The dilemma of your upper arm
So you Crossfit and you have wanted to fix your front rack position, and you still wonder why your forearm muscles are tight and possible why your shoulders are still feeling sore?
You may have worked on the rotator cuff muscles, deltoids, the pecs and the forearms in the past and benefited from rehabbing and prehabing these areas but you still believe there is something missing from the overall picture. What is the area between that links these two areas together? You guessed right, your biceps. However, there is still a couple of other muscles that need to be included, Coracobrachialis and Brachialis.
The Anatomy
The upper arm is made up of three muscles.
Biceps brachii (Long head and a short head)
Coracobrachialis
Brachialis
The actions of the muscles of the upper arm.
Biceps brachii actions: Flexes the forearm, abducts the shoulder and supinates the forearm. In plain English, brings the forearm closer to the shoulder, takes the arm away from the body and turns the forearm towards the sky.
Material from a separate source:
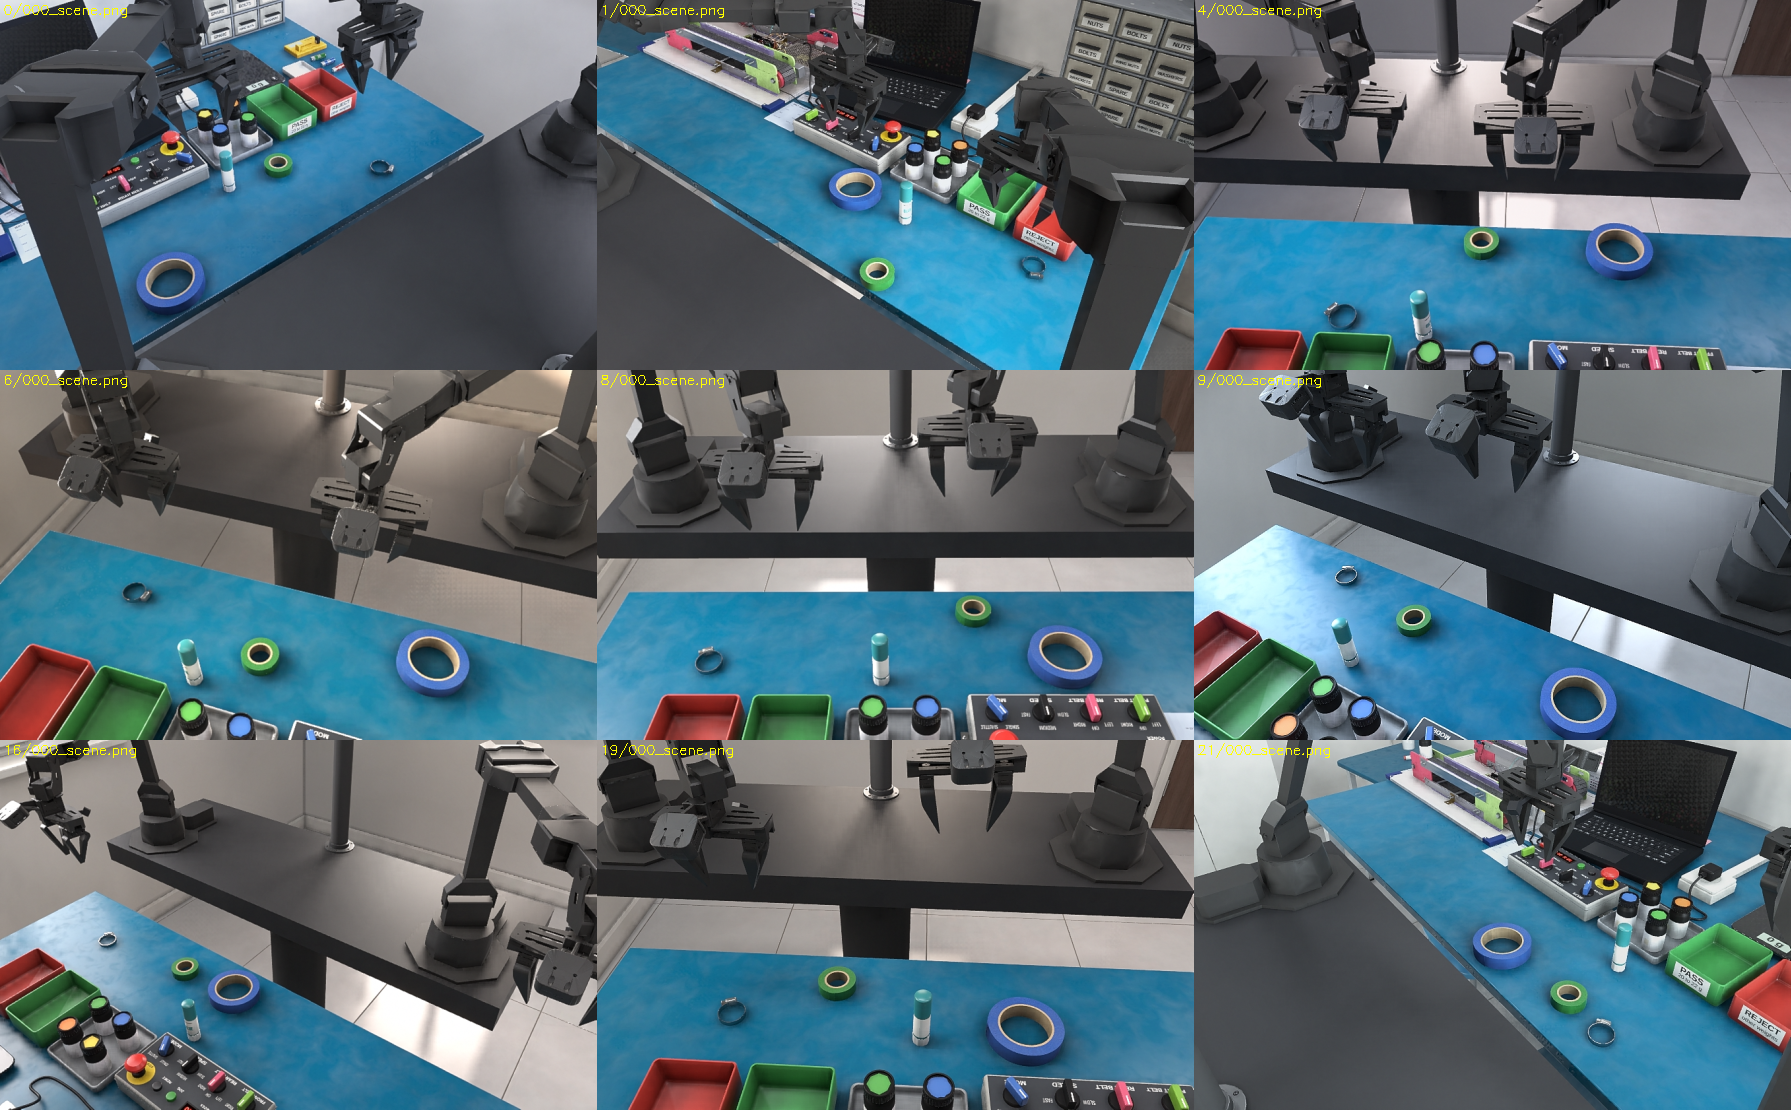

Coracobrachialis actions: Adducts the upper arm, flexes the upper arm at the glenohumeral joint. In plain English it brings the upper arm closer to the body, it allows the upper arm to lift up towards the sky.
Brachialis actions: Flexion at the elbow joint. In plain English, it allows the forearm to come towards the shoulder.
The upper arm muscles are used with barbell movements, that require the use of the forearms and shoulders, they also help with stabilising the shoulder. Furthermore, all of the Crossfit gymnastic movements will utilise the upper arm muscles. Thus, promoting the importance of working on the strength and suppleness of these muscles.
The Important stuff.
Mobilisation of the biceps area.
Put a barbell on a squat rack with some weight on either end. This is so the bar doesn’t shift. Start mobilising, at the elbow by pushing your elbow up against the bar and move towards the shoulder. You will be required to flex and extend your forearm, to gain your benefits from this mobilise exercise. To get even greater benefits rotate your forearm, after you have flexed your arm. I recommend two minutes of this on each arm.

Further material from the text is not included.